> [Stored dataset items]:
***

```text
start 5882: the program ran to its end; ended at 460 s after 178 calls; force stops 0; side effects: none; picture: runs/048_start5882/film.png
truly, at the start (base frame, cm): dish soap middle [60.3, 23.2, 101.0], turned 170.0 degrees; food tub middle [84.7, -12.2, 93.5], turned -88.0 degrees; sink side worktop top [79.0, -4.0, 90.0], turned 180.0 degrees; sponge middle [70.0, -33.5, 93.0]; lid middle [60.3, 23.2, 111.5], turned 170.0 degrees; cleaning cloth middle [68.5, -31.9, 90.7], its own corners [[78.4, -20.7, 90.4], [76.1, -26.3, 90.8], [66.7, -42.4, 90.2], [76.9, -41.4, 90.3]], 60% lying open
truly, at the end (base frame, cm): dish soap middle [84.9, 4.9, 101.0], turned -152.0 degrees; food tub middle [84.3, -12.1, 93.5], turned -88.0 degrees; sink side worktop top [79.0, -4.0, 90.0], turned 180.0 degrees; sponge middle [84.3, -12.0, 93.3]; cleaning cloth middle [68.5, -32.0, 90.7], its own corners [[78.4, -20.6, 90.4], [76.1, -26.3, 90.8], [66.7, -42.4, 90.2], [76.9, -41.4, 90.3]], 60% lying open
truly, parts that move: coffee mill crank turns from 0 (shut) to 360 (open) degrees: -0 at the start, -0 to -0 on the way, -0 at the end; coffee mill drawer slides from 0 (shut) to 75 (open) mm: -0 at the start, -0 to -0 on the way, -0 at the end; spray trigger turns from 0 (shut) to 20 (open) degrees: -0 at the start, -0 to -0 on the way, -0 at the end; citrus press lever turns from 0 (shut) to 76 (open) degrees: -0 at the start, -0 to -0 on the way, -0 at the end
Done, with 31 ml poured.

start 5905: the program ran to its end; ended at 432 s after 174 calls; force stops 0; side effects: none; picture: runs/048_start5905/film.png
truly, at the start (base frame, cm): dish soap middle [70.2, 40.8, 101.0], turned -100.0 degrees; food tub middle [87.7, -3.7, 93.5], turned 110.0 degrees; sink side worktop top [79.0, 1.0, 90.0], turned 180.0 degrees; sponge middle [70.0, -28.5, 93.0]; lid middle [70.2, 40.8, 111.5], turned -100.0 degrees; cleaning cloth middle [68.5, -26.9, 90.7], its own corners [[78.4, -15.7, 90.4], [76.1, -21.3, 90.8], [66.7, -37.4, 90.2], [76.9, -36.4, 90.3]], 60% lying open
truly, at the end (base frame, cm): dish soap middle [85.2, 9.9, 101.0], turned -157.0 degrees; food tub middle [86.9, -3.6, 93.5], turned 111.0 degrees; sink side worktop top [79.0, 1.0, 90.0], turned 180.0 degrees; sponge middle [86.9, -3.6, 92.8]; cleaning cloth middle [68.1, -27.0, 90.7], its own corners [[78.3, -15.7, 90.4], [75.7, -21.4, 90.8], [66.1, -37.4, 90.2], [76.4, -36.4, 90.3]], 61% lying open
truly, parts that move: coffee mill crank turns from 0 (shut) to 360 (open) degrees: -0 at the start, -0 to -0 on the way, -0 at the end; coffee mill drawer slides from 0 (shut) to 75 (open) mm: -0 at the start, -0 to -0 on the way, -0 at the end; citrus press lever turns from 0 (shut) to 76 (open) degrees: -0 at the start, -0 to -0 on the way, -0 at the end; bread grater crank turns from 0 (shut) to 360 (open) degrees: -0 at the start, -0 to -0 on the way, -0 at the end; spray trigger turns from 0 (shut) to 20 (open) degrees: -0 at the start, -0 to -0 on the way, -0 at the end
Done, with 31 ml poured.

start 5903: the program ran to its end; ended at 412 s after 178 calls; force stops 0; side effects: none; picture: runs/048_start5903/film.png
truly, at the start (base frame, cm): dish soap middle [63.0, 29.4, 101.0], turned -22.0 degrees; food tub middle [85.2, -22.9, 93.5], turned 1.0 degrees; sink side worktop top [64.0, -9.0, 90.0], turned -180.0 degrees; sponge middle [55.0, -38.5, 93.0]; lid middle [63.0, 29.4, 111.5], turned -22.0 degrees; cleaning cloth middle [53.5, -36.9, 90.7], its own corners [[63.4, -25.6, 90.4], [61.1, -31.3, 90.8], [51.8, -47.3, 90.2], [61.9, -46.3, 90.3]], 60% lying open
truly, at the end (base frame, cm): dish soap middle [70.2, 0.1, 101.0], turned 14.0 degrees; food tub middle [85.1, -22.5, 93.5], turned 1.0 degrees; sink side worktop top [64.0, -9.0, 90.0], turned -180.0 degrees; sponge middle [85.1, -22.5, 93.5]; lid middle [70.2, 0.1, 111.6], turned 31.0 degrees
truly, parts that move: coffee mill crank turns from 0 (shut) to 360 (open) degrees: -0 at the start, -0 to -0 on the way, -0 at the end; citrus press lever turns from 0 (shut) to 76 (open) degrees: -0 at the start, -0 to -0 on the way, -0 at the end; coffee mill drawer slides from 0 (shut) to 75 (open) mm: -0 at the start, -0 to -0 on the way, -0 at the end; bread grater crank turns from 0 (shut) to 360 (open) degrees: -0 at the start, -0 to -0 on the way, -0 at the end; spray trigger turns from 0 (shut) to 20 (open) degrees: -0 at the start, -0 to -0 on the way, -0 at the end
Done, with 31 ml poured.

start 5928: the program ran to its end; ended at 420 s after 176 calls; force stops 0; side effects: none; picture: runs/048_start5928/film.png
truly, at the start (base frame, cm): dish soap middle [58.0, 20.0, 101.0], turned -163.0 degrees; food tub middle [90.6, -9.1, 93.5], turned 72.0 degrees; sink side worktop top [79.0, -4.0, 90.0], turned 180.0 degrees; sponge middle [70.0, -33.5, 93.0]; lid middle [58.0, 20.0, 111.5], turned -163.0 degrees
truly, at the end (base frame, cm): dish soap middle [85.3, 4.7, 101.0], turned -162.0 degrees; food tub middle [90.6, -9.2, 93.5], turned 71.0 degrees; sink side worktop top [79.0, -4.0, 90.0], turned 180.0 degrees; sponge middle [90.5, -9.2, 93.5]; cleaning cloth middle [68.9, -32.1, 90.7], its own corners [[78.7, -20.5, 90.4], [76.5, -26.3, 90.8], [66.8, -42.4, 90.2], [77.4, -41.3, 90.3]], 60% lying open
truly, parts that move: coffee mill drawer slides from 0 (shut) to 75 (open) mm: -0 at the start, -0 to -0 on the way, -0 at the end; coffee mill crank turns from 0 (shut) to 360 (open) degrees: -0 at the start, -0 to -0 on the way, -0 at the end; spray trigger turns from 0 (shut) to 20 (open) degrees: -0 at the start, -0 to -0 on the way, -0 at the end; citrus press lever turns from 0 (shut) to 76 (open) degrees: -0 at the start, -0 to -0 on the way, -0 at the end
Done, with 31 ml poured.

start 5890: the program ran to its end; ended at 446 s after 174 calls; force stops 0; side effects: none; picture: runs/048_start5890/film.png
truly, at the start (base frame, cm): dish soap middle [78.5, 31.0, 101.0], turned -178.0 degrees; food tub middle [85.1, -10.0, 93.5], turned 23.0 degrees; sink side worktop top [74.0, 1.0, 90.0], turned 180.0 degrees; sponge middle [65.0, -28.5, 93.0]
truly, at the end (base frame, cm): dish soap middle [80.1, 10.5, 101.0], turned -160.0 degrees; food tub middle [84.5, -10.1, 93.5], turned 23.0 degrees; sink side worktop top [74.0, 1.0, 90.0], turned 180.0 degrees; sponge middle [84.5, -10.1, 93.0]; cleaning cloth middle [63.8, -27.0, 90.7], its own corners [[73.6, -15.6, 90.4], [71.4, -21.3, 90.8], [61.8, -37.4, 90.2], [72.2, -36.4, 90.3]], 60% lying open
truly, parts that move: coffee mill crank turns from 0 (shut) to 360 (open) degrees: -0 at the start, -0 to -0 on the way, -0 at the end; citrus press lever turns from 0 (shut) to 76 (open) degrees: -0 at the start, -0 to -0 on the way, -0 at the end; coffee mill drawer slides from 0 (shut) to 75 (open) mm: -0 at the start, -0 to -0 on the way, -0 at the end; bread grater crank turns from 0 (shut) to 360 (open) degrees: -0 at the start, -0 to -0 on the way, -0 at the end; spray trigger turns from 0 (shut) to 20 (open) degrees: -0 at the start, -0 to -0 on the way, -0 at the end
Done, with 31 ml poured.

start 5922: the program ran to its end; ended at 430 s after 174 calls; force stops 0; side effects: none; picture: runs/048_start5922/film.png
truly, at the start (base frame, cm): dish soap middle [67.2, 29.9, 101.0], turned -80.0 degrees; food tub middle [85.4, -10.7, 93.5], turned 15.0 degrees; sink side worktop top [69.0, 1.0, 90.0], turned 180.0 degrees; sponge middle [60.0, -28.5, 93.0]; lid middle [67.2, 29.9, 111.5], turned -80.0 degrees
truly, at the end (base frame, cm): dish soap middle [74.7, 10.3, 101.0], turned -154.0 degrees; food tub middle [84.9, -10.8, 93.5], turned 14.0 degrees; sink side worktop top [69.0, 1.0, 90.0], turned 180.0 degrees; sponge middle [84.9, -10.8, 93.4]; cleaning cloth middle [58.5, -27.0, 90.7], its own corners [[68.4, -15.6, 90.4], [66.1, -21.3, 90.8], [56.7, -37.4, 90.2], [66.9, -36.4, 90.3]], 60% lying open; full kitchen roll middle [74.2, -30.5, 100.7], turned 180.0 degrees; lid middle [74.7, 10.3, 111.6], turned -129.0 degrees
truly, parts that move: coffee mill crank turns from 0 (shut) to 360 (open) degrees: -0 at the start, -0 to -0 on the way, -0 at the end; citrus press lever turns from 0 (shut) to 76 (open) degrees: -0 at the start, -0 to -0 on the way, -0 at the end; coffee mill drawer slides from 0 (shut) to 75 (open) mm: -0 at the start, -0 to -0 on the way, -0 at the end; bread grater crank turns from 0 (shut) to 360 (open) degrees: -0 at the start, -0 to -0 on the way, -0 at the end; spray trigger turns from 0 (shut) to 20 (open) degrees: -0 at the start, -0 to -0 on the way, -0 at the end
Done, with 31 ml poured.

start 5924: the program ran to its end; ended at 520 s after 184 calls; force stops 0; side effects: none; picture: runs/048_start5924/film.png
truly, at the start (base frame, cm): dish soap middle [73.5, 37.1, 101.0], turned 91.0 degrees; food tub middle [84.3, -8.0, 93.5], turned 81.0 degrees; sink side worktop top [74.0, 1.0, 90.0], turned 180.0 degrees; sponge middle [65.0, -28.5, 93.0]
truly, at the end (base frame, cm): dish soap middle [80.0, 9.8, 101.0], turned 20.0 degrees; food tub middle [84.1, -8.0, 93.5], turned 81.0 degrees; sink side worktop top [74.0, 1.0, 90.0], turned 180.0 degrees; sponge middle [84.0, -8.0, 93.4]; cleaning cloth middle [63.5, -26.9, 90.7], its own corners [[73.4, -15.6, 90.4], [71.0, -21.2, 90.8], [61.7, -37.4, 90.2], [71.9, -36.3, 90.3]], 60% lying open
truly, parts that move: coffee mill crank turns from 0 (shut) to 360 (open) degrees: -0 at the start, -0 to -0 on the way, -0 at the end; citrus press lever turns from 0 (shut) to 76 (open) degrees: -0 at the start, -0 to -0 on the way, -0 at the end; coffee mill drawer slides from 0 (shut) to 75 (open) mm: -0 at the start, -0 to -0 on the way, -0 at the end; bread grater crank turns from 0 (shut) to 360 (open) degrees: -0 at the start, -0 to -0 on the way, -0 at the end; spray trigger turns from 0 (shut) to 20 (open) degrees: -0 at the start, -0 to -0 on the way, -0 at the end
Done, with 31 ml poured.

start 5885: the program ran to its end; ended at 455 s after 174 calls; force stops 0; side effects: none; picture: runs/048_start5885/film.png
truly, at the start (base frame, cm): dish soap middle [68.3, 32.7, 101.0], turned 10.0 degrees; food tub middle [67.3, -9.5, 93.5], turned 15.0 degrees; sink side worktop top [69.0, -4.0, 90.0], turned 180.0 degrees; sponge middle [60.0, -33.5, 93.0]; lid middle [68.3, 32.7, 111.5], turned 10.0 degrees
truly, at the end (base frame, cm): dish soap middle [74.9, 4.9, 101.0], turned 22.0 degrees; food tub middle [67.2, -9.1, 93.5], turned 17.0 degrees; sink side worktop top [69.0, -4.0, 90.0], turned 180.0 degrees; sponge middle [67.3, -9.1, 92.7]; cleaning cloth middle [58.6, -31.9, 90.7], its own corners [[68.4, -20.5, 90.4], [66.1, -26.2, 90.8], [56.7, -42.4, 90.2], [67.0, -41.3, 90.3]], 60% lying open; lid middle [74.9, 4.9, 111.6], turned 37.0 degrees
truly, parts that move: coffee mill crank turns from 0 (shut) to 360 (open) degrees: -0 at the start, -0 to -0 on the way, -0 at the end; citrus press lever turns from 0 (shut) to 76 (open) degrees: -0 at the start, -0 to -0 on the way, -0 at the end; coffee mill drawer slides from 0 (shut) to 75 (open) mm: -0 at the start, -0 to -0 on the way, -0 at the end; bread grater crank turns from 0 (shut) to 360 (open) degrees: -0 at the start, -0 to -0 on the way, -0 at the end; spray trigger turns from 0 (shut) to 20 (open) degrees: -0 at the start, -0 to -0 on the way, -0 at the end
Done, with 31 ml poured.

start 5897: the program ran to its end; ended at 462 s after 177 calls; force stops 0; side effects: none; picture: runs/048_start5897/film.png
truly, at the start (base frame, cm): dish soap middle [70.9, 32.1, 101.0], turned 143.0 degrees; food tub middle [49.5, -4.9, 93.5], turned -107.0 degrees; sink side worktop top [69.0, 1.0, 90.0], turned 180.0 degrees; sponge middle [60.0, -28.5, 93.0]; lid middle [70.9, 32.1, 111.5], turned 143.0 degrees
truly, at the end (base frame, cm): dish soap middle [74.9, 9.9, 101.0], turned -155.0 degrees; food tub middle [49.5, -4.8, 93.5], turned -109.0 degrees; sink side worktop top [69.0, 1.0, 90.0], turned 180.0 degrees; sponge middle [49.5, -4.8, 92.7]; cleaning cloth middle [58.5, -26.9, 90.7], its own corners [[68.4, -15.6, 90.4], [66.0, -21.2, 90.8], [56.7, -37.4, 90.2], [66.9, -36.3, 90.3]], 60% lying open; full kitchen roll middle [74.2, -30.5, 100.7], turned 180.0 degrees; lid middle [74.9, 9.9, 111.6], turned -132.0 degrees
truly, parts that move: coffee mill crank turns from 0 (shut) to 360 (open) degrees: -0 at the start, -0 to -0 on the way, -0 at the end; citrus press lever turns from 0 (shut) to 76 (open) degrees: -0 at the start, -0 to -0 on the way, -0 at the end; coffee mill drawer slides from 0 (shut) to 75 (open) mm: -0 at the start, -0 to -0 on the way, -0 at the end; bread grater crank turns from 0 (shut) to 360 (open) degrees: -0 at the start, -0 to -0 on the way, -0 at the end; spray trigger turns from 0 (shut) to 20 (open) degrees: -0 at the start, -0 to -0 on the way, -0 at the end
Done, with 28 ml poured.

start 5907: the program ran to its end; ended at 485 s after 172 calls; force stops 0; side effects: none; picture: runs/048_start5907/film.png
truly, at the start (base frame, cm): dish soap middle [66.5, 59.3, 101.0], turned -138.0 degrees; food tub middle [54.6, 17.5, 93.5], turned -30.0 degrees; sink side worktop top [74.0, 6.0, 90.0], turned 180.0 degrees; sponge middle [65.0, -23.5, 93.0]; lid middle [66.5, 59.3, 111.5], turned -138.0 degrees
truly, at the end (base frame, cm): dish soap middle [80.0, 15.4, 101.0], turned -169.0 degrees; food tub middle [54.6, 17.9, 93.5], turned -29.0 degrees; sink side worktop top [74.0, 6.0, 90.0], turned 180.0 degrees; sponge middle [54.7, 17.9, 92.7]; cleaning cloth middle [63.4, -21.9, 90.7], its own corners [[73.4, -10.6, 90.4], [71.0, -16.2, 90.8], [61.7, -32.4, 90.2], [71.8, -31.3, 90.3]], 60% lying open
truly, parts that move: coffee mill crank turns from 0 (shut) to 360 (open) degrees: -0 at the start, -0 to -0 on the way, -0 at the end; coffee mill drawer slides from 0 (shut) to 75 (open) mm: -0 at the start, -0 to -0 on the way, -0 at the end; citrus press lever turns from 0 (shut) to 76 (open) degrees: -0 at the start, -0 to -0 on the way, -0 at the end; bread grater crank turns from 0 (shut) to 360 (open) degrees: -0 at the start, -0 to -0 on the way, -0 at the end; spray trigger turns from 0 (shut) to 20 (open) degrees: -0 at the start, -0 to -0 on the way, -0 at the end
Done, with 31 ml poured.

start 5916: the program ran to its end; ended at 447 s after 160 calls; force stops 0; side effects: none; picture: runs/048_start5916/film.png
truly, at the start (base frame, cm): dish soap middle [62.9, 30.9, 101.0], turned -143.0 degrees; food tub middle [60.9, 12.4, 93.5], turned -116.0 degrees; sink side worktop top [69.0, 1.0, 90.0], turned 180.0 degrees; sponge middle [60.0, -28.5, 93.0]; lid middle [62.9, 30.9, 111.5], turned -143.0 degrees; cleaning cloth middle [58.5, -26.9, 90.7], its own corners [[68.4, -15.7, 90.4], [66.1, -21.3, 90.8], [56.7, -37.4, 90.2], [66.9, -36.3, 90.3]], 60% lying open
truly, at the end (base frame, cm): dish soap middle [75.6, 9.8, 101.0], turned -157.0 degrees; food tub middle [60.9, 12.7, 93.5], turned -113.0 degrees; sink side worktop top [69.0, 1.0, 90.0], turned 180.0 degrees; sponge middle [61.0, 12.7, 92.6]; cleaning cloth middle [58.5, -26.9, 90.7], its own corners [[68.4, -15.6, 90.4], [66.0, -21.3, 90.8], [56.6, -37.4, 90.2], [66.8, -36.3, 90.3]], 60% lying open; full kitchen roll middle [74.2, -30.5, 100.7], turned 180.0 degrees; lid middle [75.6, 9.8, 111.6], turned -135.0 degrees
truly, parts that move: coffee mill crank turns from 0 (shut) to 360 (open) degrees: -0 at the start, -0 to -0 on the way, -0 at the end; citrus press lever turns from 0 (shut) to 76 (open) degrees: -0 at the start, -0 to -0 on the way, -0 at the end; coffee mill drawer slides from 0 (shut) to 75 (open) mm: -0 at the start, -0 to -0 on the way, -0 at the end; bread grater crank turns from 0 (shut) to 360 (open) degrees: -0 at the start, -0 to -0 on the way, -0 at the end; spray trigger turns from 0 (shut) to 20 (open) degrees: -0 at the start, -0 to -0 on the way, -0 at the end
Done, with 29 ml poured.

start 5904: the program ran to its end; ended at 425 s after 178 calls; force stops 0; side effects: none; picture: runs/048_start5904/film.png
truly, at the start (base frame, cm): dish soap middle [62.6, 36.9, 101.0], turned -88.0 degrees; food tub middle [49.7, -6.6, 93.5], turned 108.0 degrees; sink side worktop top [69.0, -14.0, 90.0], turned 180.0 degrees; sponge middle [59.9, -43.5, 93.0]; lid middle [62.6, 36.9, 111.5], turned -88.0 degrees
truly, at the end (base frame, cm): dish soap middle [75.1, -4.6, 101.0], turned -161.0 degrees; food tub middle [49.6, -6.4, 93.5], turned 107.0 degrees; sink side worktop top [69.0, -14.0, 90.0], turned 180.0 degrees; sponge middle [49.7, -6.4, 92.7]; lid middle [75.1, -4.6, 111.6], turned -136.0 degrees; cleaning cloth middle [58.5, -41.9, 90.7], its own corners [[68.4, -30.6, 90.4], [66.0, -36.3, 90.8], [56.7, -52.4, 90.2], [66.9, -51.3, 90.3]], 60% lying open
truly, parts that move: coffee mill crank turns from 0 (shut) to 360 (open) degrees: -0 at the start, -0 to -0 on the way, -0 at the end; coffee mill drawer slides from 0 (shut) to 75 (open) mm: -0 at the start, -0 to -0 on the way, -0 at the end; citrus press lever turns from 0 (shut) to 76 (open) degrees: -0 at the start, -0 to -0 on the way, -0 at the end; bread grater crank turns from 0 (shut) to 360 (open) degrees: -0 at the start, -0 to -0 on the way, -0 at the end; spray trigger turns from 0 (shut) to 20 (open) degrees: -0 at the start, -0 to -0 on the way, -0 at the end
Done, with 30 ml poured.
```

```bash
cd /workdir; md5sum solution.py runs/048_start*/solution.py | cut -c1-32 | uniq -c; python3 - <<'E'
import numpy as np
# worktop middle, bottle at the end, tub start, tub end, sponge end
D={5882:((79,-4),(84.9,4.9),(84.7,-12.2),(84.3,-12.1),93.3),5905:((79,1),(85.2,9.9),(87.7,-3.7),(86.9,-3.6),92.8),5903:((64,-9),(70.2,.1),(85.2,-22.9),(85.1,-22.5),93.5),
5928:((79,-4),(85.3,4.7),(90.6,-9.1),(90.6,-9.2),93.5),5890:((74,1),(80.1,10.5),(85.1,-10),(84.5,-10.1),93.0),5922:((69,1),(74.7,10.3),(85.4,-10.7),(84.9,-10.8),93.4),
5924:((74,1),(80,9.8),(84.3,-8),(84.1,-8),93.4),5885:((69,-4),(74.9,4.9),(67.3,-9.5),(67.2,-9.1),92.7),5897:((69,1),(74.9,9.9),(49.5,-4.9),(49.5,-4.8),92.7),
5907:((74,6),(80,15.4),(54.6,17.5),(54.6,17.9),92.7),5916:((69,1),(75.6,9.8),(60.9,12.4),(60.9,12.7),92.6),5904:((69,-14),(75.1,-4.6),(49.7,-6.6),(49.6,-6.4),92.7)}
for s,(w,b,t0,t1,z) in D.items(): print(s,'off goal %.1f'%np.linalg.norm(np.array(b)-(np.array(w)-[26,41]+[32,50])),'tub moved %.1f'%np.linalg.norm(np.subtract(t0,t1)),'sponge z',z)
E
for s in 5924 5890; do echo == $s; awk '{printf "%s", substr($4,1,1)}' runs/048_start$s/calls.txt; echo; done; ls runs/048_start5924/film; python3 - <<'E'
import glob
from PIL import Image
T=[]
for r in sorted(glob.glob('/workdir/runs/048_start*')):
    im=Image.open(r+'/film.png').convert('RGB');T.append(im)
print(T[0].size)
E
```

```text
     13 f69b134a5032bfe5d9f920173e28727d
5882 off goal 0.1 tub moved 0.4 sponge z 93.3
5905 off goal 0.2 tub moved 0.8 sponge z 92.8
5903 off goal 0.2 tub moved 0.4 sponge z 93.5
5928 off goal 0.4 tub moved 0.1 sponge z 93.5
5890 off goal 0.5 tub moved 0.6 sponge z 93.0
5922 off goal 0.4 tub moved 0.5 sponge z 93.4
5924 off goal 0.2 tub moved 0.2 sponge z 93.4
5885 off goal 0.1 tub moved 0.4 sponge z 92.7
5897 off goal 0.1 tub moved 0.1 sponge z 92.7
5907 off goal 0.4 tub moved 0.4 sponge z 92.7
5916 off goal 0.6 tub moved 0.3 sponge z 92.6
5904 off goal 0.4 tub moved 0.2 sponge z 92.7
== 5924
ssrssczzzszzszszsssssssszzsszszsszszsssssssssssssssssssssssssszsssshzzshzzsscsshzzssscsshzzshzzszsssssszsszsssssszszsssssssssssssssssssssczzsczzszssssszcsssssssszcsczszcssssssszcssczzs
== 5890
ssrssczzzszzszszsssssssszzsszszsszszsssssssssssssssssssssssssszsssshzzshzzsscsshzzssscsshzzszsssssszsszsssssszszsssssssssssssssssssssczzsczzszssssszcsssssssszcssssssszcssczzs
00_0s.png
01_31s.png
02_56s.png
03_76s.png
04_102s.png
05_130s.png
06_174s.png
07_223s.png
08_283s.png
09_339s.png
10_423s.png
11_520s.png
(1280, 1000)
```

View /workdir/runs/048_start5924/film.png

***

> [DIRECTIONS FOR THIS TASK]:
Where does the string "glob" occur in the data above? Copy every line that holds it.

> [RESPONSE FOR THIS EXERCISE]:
import glob
for r in sorted(glob.glob('/workdir/runs/048_start*')):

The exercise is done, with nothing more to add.